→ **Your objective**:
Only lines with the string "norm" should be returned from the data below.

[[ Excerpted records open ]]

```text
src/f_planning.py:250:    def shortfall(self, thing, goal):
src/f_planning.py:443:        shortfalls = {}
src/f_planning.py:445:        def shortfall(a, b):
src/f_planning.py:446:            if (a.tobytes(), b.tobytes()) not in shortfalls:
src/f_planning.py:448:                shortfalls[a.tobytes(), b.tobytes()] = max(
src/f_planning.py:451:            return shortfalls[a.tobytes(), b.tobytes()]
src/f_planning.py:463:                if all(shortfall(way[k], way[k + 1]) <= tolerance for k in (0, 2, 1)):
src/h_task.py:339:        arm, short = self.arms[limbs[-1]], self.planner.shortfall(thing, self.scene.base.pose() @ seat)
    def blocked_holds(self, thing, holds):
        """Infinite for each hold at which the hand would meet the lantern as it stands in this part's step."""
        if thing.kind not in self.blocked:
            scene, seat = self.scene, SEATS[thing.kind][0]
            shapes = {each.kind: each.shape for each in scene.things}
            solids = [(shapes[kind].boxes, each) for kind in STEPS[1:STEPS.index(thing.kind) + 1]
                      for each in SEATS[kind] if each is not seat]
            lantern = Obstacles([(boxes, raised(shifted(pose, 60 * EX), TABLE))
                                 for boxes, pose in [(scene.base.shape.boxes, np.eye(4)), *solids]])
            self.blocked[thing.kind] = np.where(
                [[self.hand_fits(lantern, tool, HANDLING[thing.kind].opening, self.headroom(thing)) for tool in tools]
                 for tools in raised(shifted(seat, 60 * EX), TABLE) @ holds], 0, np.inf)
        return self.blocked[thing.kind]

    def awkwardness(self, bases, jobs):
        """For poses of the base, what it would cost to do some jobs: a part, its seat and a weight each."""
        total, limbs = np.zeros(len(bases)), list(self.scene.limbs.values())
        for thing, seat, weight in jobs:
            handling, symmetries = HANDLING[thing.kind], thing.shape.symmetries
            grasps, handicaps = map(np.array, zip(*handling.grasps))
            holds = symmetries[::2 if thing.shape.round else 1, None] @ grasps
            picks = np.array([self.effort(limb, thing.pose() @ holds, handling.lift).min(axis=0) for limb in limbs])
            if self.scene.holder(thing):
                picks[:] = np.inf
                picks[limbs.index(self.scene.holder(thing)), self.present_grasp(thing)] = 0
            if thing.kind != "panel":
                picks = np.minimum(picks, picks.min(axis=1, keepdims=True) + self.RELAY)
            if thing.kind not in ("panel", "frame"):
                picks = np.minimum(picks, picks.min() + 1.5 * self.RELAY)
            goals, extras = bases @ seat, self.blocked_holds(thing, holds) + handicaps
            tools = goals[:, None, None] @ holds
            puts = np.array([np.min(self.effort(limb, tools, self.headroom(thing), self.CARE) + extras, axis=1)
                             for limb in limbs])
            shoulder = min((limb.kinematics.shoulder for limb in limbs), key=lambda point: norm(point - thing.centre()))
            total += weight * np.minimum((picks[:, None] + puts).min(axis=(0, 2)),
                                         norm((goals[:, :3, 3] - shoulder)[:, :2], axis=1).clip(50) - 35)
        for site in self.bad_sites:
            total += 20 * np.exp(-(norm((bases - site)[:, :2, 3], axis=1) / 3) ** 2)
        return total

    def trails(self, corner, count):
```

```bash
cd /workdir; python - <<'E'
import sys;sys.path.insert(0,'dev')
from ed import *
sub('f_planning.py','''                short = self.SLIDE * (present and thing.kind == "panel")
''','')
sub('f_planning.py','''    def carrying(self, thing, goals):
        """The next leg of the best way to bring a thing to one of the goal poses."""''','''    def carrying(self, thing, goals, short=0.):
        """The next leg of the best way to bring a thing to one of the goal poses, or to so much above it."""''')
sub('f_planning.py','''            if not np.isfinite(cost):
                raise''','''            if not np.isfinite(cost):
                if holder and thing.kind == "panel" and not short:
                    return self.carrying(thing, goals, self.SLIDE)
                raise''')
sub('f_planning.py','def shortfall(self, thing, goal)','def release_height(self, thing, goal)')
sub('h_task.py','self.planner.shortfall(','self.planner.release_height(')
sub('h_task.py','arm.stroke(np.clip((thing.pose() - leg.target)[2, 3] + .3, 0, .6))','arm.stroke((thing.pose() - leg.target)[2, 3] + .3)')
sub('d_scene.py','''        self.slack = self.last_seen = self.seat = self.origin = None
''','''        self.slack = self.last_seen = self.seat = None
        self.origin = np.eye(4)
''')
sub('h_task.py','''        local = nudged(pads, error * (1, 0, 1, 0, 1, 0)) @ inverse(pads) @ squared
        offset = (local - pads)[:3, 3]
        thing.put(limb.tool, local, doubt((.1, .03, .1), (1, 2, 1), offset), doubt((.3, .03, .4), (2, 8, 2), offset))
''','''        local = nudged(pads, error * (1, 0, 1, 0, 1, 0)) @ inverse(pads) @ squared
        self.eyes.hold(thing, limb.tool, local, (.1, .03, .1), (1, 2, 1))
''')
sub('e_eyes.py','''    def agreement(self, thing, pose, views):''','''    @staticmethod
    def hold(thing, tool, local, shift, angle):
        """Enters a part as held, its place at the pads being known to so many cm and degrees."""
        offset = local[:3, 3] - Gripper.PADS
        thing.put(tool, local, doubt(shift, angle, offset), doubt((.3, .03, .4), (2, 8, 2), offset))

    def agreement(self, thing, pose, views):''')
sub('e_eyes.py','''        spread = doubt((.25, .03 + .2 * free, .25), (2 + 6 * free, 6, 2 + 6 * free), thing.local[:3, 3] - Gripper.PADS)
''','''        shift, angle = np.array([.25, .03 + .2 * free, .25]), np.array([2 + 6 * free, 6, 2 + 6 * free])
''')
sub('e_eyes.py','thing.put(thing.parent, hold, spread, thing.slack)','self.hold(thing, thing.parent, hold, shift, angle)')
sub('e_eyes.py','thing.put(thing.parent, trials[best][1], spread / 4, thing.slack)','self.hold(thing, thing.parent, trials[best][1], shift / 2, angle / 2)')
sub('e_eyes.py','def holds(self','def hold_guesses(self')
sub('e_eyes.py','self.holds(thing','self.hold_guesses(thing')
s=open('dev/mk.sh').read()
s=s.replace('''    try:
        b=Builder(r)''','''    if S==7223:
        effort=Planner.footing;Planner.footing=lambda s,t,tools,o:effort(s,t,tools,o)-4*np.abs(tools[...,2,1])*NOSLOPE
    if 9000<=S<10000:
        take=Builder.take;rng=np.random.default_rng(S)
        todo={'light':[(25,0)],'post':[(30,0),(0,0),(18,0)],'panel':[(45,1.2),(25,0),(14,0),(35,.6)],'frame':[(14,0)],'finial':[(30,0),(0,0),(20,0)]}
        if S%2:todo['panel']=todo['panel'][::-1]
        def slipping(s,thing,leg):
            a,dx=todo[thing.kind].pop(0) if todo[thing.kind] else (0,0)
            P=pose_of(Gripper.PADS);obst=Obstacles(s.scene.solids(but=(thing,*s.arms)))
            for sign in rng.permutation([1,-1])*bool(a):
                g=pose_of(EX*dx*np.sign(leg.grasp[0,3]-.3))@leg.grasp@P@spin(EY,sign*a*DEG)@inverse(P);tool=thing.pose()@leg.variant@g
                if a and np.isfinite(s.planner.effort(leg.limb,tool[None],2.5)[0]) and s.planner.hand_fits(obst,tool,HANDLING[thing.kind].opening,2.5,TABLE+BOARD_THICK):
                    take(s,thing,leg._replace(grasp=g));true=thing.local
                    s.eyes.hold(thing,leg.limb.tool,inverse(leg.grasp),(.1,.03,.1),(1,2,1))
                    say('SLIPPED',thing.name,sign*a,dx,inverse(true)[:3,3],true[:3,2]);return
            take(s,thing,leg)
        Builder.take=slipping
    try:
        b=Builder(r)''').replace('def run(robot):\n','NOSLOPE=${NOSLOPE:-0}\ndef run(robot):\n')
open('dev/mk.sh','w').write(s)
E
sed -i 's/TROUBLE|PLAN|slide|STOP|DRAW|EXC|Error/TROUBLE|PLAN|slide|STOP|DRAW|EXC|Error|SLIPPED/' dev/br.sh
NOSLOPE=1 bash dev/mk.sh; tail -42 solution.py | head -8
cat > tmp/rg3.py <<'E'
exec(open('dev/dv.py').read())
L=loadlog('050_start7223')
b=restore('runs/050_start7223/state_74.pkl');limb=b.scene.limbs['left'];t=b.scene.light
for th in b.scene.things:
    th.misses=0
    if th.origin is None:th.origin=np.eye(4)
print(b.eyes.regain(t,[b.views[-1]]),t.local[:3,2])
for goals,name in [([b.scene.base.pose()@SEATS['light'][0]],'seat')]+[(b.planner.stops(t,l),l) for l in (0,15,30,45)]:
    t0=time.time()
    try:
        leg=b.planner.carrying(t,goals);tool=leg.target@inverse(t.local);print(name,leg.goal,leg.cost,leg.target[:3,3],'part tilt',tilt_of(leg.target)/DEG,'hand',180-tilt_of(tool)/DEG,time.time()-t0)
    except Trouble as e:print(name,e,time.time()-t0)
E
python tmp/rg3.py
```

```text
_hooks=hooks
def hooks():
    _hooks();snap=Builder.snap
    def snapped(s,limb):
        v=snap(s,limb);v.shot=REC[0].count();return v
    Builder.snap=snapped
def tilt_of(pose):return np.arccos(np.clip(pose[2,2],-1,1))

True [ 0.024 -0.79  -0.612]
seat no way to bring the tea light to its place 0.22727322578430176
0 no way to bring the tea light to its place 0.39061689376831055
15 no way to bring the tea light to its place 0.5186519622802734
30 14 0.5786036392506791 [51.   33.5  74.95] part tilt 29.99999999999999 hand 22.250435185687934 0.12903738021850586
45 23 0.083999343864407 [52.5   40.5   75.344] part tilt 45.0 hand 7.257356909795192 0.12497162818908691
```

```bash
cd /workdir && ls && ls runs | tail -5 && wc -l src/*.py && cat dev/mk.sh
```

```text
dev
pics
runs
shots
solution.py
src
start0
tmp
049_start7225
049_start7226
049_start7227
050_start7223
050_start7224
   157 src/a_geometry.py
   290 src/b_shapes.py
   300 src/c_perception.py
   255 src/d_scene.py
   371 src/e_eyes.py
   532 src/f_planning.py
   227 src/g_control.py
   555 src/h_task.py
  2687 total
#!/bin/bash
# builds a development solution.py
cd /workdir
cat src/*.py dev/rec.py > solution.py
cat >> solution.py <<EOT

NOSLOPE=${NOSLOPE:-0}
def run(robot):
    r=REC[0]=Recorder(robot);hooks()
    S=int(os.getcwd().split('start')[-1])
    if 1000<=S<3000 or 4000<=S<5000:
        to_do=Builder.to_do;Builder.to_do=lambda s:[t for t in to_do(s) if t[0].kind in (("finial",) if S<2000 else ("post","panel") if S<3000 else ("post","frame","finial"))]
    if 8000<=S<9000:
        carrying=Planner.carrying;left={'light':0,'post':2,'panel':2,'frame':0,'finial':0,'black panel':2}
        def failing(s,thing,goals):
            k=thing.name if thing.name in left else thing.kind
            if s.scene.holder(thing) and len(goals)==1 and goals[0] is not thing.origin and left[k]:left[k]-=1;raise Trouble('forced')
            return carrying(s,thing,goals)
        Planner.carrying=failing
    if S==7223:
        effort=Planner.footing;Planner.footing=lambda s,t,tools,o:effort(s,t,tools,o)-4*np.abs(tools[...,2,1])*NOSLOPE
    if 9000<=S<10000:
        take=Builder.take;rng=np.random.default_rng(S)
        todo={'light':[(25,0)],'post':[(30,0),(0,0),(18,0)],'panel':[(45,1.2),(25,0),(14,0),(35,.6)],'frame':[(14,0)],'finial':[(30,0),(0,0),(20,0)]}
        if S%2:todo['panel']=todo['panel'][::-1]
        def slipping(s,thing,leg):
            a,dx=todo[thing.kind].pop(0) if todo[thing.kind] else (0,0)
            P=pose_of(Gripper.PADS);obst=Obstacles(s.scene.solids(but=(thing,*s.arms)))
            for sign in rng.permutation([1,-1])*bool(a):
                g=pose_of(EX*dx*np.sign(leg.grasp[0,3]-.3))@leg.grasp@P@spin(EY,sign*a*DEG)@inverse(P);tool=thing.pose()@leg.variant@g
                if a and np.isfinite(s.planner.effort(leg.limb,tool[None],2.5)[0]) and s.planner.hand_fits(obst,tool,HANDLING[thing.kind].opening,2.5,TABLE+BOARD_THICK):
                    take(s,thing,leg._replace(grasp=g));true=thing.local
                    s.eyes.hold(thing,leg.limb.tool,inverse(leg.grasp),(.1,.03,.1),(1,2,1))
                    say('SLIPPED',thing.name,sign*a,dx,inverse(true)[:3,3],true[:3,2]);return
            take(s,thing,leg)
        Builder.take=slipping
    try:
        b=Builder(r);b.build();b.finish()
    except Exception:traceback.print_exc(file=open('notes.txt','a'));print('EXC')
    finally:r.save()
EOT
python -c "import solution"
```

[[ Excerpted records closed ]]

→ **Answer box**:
            shoulder = min((limb.kinematics.shoulder for limb in limbs), key=lambda point: norm(point - thing.centre()))
                                         norm((goals[:, :3, 3] - shoulder)[:, :2], axis=1).clip(50) - 35)
            total += 20 * np.exp(-(norm((bases - site)[:, :2, 3], axis=1) / 3) ** 2)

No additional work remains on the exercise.